ISERROR checks whether a value is any kind of error, returning TRUE or FALSE — useful when you need to test for an error without replacing it.
ISERROR returns TRUE if a value is any of Excel's error types (#N/A, #VALUE!, #REF!, #DIV/0!, etc.) and FALSE otherwise.
Unlike IFERROR, which directly replaces an error with a fallback value, ISERROR just tells you whether an error exists, leaving you to decide what to do about it.
=ISERROR(value)| Argument | Description |
|---|---|
| value required | The value or formula to test. |
=ISERROR(A2/B2)Returns TRUE if dividing A2 by B2 produces any error, such as #DIV/0! if B2 is zero.
=SUMPRODUCT(--ISERROR(A2:A20))Counts the number of error cells in a range — useful for auditing a large sheet for problems.
=IF(ISERROR(VLOOKUP(A2,B:C,2,FALSE)),"Check manually",VLOOKUP(A2,B:C,2,FALSE))A longer way to achieve what IFERROR does in one step — useful when the TRUE/FALSE itself needs to feed into other logic too.
IFERROR directly replaces an error with a fallback value in one step: =IFERROR(A1/B1,"N/A").
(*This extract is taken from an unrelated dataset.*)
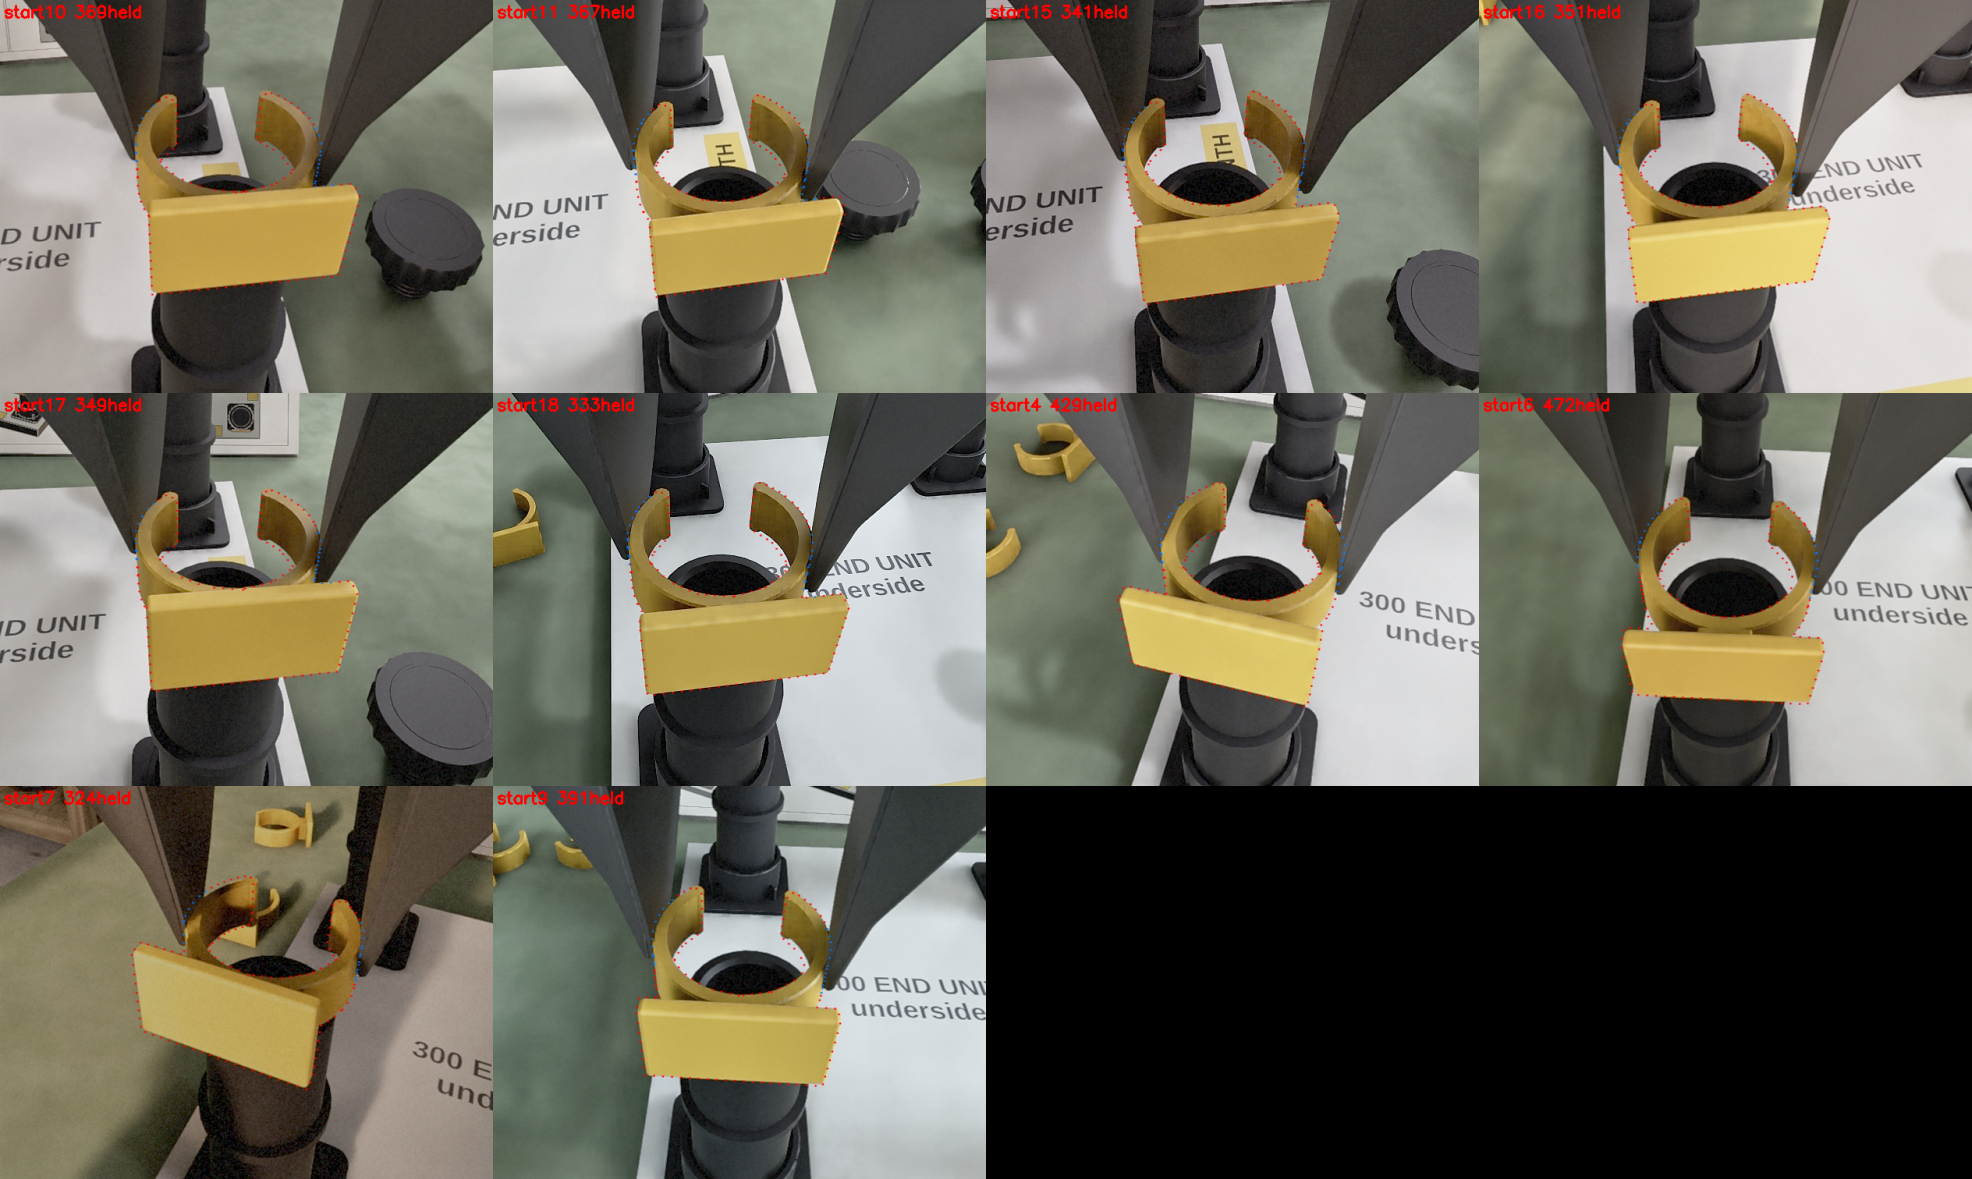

ISERROR only tells you TRUE or FALSE — you then need your own IF to decide what happens next: =IF(ISERROR(A1/B1),"N/A",A1/B1). The IFERROR version is shorter for this exact case, which is why ISERROR is mostly used when you need the TRUE/FALSE result itself, not just a replacement value.
For simple "replace the error" cases, IFERROR is shorter and avoids calculating the same formula twice.